D. between 23 and 46 chromosomes.
11-4
During meiosis, the number of chromosomes per
cell is cut in half through the separation of
A. daughter cells.
B. homologous chromosomes.
C. gametes.
D. chromatids.
11-4
The formation of a tetrad occurs during
A. anaphase I.
B. metaphase II.
C. prophase I.
D. prophase II.
11-4
In many female animals, meiosis results in the
production of
A. only 1 egg.
B. 1 egg and 3 polar bodies.
C. 4 eggs.
D. 1 egg and 2 polar bodies.
11-4
Compared to egg cells formed during meiosis,
daughter cells formed during mitosis are
A. genetically different, while eggs are genetically
identical.
B. genetically different, just as egg cells are.
C. genetically identical, just as egg cells are.

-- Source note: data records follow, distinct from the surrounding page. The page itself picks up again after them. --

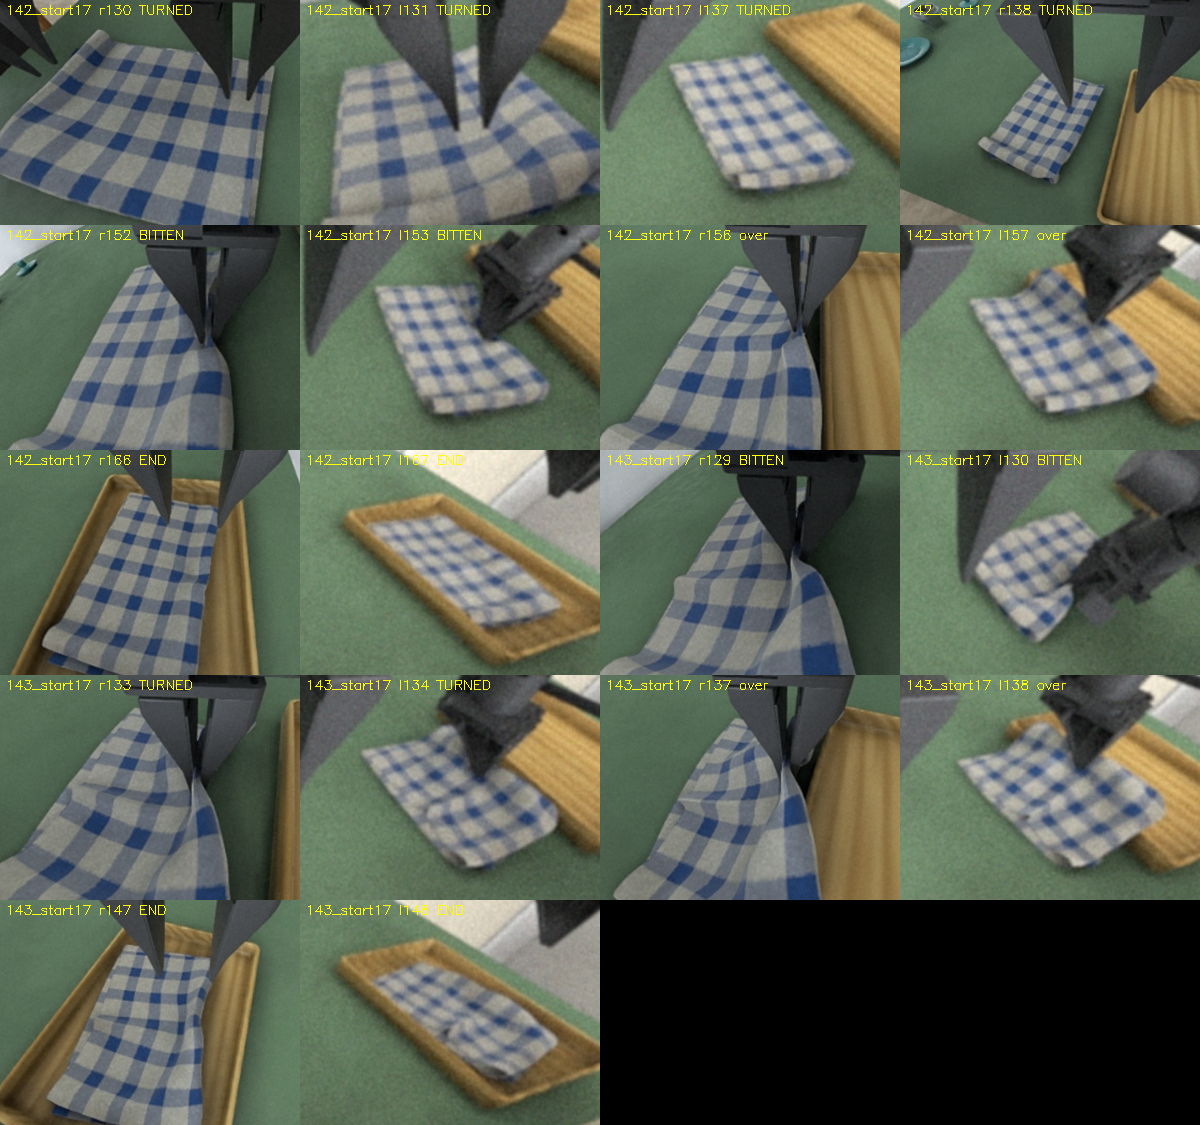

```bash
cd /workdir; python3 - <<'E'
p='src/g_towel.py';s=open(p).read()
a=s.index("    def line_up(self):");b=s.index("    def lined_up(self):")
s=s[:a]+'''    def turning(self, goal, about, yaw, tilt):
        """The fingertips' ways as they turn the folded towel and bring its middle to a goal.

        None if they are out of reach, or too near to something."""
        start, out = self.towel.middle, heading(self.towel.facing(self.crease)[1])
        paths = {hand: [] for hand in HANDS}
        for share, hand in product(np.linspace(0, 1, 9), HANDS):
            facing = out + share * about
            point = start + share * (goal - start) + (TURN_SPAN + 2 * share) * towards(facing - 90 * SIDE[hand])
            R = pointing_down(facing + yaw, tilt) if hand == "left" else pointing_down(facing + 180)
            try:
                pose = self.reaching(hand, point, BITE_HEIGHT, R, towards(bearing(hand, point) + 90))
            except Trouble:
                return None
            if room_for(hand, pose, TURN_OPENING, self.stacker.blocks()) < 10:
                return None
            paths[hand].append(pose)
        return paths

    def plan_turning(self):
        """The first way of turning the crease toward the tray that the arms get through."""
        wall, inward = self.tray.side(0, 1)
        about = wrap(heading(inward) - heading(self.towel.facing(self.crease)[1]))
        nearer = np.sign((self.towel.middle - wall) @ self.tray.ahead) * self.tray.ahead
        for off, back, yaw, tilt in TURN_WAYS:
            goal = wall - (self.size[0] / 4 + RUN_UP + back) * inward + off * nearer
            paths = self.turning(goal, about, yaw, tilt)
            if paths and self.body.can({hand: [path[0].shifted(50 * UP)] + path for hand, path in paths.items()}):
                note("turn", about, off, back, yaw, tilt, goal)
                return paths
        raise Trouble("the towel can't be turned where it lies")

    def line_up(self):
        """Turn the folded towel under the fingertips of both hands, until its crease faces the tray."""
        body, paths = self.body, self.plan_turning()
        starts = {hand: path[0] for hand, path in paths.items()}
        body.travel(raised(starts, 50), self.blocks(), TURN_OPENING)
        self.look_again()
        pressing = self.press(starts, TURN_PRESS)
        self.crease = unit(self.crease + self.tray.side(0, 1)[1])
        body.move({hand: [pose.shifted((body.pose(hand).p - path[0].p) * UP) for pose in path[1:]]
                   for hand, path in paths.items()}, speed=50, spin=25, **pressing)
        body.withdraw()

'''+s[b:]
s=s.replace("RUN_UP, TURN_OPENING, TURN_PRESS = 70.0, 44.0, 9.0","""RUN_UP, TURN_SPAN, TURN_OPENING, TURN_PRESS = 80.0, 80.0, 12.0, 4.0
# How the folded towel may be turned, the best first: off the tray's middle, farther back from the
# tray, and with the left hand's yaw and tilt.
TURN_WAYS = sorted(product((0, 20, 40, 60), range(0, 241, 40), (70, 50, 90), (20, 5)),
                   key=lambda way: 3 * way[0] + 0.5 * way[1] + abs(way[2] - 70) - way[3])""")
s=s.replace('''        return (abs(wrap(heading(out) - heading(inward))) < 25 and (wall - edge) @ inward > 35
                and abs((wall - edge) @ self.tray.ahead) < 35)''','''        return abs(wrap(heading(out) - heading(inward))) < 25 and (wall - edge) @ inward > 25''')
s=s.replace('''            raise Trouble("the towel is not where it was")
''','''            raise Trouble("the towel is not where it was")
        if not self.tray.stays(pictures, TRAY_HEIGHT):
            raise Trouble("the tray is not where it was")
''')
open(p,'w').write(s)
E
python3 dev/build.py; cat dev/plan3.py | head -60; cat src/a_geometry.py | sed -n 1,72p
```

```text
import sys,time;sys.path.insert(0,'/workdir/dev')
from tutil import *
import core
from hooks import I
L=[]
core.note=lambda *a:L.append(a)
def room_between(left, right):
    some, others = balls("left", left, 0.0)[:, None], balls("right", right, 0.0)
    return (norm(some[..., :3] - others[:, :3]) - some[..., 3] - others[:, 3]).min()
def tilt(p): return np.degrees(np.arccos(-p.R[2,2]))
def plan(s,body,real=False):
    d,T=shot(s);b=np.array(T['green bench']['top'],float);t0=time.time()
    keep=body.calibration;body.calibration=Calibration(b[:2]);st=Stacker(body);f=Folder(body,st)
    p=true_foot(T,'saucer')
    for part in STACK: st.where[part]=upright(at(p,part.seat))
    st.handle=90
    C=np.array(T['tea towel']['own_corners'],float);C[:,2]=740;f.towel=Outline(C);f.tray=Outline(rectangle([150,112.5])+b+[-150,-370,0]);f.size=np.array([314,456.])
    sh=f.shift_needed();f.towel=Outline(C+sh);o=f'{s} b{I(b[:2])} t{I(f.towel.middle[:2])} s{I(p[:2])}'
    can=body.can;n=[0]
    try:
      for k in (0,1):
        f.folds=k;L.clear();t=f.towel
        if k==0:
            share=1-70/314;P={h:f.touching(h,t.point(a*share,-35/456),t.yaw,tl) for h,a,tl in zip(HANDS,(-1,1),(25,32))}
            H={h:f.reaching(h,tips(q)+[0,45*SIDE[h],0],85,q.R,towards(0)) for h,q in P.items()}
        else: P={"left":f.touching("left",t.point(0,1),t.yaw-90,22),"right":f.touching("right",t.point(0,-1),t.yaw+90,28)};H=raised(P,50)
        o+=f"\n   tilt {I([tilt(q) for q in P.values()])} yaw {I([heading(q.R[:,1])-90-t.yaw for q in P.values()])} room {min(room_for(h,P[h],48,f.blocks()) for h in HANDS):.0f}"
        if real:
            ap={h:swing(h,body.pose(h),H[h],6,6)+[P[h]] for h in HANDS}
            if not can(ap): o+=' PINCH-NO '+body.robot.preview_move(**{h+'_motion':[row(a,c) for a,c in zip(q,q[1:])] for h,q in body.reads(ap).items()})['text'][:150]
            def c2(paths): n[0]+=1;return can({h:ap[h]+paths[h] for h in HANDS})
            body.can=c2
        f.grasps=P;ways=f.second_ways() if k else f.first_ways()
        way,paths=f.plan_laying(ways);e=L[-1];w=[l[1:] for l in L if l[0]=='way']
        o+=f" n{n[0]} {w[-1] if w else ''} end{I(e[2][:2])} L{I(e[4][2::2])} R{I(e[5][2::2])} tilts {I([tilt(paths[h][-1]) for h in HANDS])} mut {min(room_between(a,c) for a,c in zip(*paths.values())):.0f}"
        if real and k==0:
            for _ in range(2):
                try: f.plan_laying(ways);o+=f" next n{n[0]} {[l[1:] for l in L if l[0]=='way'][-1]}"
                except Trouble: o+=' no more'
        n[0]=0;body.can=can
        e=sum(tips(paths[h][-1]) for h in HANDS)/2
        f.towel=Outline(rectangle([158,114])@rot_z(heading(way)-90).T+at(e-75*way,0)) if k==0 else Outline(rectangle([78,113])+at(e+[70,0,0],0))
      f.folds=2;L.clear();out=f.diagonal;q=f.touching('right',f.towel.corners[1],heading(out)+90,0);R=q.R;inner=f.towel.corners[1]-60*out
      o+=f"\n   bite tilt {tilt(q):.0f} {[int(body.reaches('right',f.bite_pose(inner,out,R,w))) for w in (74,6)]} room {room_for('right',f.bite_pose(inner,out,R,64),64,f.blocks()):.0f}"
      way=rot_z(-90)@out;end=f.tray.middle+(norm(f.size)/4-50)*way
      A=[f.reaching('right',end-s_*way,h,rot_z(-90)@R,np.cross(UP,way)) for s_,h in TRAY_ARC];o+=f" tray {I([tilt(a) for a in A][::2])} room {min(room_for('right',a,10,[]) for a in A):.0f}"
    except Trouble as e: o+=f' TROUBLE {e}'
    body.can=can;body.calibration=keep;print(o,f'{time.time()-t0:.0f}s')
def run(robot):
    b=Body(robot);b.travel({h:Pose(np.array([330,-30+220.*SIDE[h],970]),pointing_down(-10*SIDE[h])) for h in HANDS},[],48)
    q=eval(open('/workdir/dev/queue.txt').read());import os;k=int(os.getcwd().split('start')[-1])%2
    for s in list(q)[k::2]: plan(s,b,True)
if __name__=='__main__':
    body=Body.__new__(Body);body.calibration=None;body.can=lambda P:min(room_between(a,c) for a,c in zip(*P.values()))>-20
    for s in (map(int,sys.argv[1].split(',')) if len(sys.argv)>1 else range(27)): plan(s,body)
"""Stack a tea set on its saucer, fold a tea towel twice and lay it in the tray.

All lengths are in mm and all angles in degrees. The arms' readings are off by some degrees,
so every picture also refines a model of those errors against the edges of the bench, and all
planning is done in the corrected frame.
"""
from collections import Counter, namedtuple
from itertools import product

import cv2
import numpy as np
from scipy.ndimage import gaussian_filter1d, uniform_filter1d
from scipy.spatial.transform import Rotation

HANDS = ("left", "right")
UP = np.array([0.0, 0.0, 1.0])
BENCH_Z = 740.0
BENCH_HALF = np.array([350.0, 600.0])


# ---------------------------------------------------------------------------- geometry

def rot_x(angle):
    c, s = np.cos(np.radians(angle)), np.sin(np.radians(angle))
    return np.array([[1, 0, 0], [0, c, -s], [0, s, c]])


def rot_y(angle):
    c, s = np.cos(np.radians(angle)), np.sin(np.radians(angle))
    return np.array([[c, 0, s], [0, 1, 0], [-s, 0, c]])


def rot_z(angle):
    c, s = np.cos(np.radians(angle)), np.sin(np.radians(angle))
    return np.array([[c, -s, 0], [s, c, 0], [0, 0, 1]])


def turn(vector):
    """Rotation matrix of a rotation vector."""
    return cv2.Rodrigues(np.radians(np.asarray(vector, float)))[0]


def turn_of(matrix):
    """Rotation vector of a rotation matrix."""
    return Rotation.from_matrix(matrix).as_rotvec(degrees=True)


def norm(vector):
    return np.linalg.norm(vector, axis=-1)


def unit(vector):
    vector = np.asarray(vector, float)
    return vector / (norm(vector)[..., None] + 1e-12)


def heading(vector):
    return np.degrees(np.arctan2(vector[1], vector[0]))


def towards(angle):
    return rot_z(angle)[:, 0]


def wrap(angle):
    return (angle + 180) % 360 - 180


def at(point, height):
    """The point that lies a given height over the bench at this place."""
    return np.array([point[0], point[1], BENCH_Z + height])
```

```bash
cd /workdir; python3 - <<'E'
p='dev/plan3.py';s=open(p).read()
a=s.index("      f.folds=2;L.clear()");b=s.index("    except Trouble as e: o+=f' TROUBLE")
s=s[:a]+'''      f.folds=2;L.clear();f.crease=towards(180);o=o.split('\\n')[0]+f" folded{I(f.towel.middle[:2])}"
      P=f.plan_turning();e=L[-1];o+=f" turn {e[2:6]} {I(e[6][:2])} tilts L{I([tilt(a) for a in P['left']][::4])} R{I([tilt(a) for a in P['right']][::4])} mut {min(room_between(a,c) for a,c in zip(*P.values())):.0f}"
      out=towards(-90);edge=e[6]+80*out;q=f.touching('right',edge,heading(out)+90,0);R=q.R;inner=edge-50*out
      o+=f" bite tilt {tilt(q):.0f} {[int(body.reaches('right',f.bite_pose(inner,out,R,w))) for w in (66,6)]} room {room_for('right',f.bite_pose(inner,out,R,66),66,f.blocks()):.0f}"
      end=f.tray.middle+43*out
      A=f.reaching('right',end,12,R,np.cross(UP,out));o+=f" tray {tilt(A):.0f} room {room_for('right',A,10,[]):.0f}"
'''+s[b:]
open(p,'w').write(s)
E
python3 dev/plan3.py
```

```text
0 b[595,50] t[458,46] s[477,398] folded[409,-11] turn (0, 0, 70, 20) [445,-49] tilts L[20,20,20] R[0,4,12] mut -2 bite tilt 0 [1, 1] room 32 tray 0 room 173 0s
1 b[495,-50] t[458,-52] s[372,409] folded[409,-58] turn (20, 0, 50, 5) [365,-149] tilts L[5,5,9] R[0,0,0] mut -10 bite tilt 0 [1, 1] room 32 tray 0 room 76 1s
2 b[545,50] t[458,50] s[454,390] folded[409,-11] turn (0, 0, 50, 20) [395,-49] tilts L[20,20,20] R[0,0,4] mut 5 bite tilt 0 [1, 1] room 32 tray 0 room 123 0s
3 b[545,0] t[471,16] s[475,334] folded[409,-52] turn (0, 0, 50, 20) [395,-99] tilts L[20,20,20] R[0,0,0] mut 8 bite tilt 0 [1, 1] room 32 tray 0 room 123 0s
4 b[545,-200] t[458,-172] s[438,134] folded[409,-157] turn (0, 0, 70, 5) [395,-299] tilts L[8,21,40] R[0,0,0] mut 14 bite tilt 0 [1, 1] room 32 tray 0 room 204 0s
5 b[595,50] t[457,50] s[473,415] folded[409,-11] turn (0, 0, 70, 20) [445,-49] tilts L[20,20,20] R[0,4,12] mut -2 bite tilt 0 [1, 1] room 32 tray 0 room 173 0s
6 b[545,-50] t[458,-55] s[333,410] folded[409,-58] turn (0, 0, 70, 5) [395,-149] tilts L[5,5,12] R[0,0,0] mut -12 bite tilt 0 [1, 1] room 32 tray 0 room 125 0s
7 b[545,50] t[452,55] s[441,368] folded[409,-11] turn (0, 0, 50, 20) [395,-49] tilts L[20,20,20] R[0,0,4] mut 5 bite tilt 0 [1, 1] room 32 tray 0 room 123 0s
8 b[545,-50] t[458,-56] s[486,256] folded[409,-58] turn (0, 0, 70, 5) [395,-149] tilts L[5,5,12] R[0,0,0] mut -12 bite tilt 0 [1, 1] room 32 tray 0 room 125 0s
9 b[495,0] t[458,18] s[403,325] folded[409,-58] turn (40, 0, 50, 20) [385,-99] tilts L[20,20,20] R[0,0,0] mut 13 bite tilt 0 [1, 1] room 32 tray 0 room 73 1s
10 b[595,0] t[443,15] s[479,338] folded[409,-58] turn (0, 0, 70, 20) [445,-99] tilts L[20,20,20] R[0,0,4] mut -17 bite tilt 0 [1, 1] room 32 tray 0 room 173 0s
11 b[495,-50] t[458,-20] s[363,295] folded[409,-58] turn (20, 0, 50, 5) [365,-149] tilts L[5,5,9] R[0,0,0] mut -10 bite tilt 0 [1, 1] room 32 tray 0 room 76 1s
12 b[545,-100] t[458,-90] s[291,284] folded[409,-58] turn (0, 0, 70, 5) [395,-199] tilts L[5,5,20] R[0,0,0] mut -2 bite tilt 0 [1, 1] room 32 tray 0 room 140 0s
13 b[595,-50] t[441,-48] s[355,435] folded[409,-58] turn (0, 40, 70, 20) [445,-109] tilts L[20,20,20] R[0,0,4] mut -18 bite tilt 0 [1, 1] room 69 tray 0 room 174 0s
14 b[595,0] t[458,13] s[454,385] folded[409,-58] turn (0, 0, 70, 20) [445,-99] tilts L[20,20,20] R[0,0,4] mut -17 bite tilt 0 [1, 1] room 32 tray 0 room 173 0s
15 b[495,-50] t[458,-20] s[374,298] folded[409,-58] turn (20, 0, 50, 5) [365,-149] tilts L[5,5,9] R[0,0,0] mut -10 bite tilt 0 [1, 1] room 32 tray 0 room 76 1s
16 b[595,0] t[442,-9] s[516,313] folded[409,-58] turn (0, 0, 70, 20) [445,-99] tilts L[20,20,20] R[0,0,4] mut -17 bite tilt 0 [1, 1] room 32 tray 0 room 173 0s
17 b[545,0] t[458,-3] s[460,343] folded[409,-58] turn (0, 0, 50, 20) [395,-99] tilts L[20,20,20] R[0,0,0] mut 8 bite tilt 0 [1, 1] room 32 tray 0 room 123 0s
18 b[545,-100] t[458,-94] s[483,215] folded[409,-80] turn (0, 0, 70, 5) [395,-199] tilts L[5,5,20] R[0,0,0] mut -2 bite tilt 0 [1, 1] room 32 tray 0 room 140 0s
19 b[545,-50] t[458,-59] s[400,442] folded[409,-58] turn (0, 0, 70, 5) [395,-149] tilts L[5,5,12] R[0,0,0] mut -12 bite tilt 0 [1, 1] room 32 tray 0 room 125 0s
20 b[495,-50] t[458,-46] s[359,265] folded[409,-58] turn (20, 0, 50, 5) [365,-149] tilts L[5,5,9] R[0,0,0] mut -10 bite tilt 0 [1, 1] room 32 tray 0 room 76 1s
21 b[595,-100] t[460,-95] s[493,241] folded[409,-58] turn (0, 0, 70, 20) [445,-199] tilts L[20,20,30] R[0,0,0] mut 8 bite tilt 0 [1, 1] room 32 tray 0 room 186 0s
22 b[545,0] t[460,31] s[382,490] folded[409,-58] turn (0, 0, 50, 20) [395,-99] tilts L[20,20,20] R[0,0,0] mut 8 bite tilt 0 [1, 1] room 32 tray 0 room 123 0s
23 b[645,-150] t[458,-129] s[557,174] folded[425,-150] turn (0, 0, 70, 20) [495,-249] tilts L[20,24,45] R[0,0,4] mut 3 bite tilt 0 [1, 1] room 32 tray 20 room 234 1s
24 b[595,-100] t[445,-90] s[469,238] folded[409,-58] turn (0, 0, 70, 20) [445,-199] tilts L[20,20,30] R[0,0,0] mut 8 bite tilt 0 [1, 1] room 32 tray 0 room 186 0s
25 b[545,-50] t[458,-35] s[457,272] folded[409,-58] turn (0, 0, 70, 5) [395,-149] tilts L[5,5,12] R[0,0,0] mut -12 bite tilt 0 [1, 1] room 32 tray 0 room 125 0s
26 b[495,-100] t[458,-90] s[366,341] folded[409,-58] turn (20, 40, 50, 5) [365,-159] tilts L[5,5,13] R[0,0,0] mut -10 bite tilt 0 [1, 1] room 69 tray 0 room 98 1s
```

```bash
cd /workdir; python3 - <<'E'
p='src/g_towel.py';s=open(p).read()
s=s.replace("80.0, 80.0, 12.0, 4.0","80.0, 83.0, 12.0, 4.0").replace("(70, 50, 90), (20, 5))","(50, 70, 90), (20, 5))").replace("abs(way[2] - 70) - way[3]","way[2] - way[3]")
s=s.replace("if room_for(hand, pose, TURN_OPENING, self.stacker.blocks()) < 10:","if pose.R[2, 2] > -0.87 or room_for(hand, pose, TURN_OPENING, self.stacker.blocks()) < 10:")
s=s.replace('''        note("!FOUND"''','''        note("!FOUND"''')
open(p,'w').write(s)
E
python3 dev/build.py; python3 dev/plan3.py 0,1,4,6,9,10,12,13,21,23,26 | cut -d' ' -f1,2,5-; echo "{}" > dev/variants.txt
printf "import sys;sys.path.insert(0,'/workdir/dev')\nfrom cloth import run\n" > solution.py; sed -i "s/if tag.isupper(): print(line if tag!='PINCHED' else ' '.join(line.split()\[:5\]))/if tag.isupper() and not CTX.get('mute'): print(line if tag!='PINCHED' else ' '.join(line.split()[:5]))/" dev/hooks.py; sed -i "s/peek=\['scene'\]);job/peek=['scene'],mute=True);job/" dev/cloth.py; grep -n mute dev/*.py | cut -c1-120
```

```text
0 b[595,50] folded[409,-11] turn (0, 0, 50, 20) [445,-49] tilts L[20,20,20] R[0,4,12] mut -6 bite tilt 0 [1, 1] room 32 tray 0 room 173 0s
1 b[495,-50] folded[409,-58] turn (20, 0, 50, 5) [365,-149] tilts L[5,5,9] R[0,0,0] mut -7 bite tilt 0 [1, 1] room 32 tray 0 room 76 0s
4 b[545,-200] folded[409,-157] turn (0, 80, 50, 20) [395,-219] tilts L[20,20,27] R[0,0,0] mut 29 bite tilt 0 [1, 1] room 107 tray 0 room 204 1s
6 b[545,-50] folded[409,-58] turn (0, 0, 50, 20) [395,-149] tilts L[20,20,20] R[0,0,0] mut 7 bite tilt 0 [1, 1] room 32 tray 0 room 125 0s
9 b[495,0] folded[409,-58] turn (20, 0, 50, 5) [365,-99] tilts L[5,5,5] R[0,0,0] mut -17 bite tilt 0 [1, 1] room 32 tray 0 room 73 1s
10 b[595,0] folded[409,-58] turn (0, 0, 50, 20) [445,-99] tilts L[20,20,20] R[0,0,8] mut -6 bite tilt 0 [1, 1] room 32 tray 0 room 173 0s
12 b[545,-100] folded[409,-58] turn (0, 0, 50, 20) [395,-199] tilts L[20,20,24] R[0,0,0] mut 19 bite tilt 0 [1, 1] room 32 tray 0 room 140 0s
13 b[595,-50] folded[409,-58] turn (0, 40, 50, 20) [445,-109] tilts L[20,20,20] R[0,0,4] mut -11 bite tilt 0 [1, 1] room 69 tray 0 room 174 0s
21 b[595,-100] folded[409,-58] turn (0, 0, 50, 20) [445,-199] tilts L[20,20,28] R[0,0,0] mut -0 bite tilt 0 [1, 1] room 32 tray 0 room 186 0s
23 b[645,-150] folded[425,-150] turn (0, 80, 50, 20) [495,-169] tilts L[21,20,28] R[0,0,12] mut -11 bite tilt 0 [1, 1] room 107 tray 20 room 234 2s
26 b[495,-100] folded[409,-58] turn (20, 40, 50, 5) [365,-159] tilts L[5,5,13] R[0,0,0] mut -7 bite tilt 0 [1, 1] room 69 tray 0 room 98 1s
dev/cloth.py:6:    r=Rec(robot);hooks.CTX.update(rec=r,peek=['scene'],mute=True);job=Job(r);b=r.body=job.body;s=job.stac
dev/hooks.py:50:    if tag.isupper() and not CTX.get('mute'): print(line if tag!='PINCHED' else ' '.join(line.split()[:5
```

D. genetically identical, while egg cells are
genetically different.
11-5
According to Mendel's principle of independent
assortment, the factors that assort independently
are the
A. genes.
B. chromosomes.
C. chromatids.
D. gametes.
11-5
A chromosome is actually a group of
A. independent genes.
B. linkage groups.
C. crossed-over genes.
D. linked genes.
11-5
Thomas H. Morgan is credited with the discovery
of the principle of
A. segregation.
B. independent assortment.
C. gene linkage.
D. dominance.
11-5
Linkage maps can be produced because the farther
apart two genes are on a chromosome,
A. the less likely they are to assort independently.
B. the more likely they are to be linked.
C. the more likely they are to be separated by a
crossover.
D. the less likely they are to be separated by a
crossover.
11-5
If two genes are close together on the same
chromosome, they are more likely to
A. behave as though they are linked.
B. behave independently.
C. move to different chromosomes.
D. belong to different linkage groups.
Dihybrid Cross
• Parents are heterozygous for both traits.
• Trait- Flower color –Purple dominant over white
•
Height- Tall dominant over short
• List parents, gamete combos, Punnett Square and
Phenotypes with ratios or fractions.